La demande en question provenait de deux étudiants, qui dans le cadre d’un séminaire thématique à la maîtrise en arts visuels de l’Université Laval, ont réalisé un projet qui « cartographiait » la disparité homme-femme dans deux publications couvrant l’histoire des artistes importants de la préhistoire à aujourd’hui. En faisant cette recherche, ces étudiantes ont constaté que près de 50% des étudiants de première année à la maîtrise étaient âgés de plus de 35 ans.
C’est dans ce contexte qu’elles ont envoyé un document intitulé « Une relève : pour une révision des critères d’adminisssibilité au sein des organismes de subvention à la culture à la Ville de Québec », par courriel, à l’administration municipale.
Le 18 décembre, la Ville a répondu défavorablement à cette demande, dans un courriel obtenu par Le Carrefour.
« Bien que cette demande nous a déjà été acheminée à quelques reprises au cours des dernières années, la Ville de Québec et le ministère de la Culture et des Communications ont fait le choix de conserver les fondements de ce programme (…), peut-on lire dans ce courriel. Aussi, pour votre information, on compte en moyenne 60% de femmes qui a bénéficié de Première Ovation en 2020. Les disciplines comme le design rejoignent 50% de femmes ou encore la danse avec 90%. Seule la musique a une participation féminine minoritaire avec 23%. »
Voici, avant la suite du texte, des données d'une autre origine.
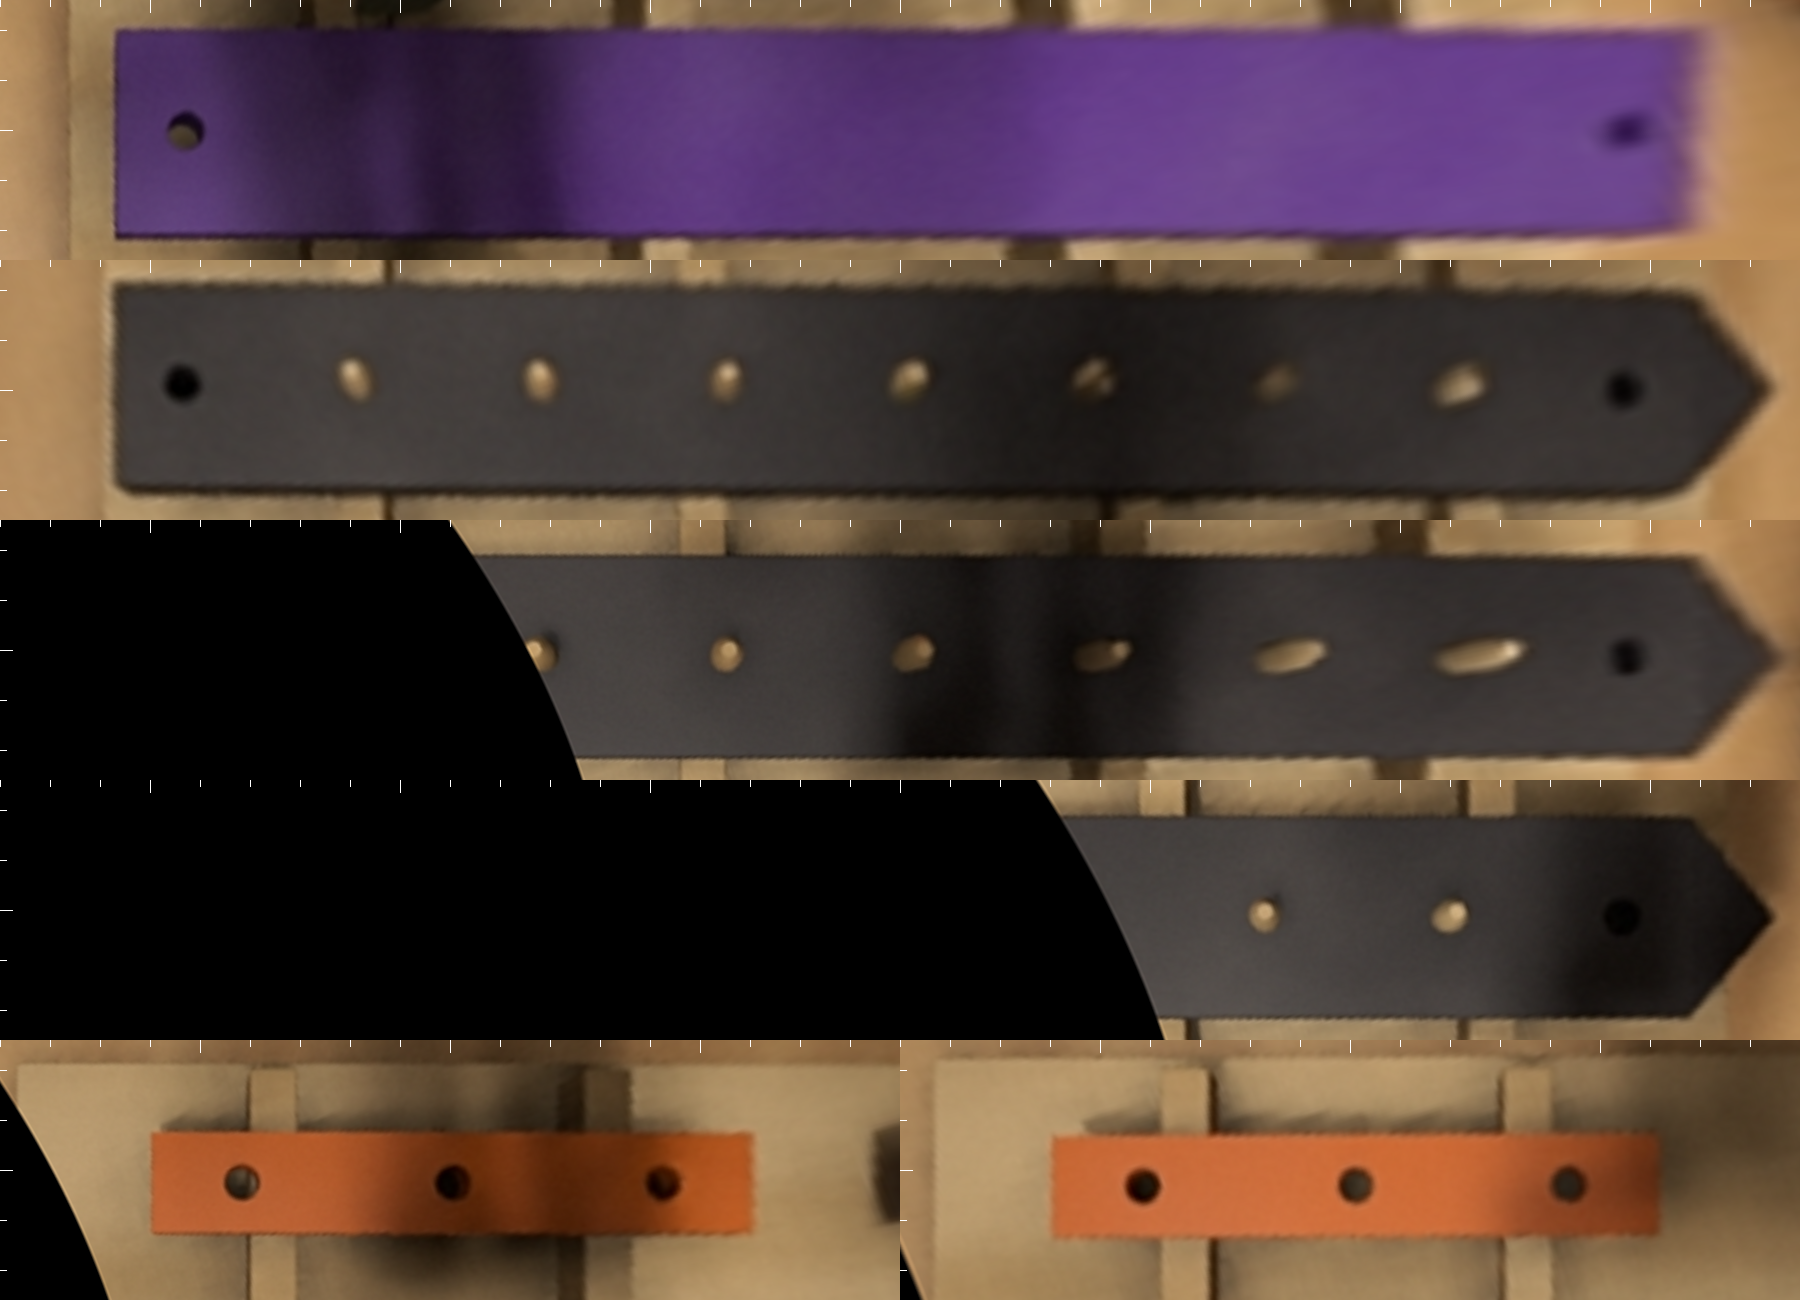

Il n’est pas clair si les élus de l’administration ont ou non vu passer la demande avant que le Service de la culture transmette cette réponse. Selon le fonctionnement habituel des choses dans l’appareil municipal, il serait naturel que les élus aient été consulté, mais le contraire n’est pas impossible.
Rappelons que le samedi 18 décembre était le lendemain du vote du budget 2022, dans lequel rien n’a été prévu à cet effet, de même d’ailleurs que dans l’entente de développement culturel 2021-2024. Selon nos informations, le Service de la culture travaillerait pour revoir le programme en vue de 2023 ou 2024, conformément à l’engagement électoral de Québec Forte et Fière.
Et Première Ovation ?
Le Carrefour a contacté Première Ovation pour savoir si cette modification du critère d’âge par un critère de début de carrière était vraiment un besoin urgent. Le conseiller en communication pour la mesure Première Ovation, Vincent Leboeuf Gadreau, fait valoir qu’il est important d’être patient avant de prendre position pour ce genre de modification.
« Avant de se positionner sur un tel changement, il est important d’analyser l’impact de cette proposition de modification de la mesure Première Ovation qui compte 13 disciplines. L’étude présentée provient des étudiants en art visuel de l’Université Laval. Il est donc requis de prendre le temps de rencontrer le partenaire financier (Ministère de la Culture et des Communications) ainsi que les 9 organismes gestionnaires de la mesure Première Ovation. Le tout dans le but d’avoir un portrait juste et équitable de la situation », explique-t-il par courriel.
Toujours selon M. Leboeuf-Gadreau, des validations doivent se faire avec le partenaire financier, les organismes gestionnaires de la mesure et même le milieu culturel. « Les premiers échos que le Service de la culture, du patrimoine et des relations internationales (SCPRI) reçoit sont très partagés », note-t-il.
Avant donc de prendre position, le Service de la culture compte rencontrer les intervenants concernés, et produire des recommandations aux autorités municipales. Ce n’est qu’ensuite qu’il sera possible de mettre en place des recommandations allant en ce sens.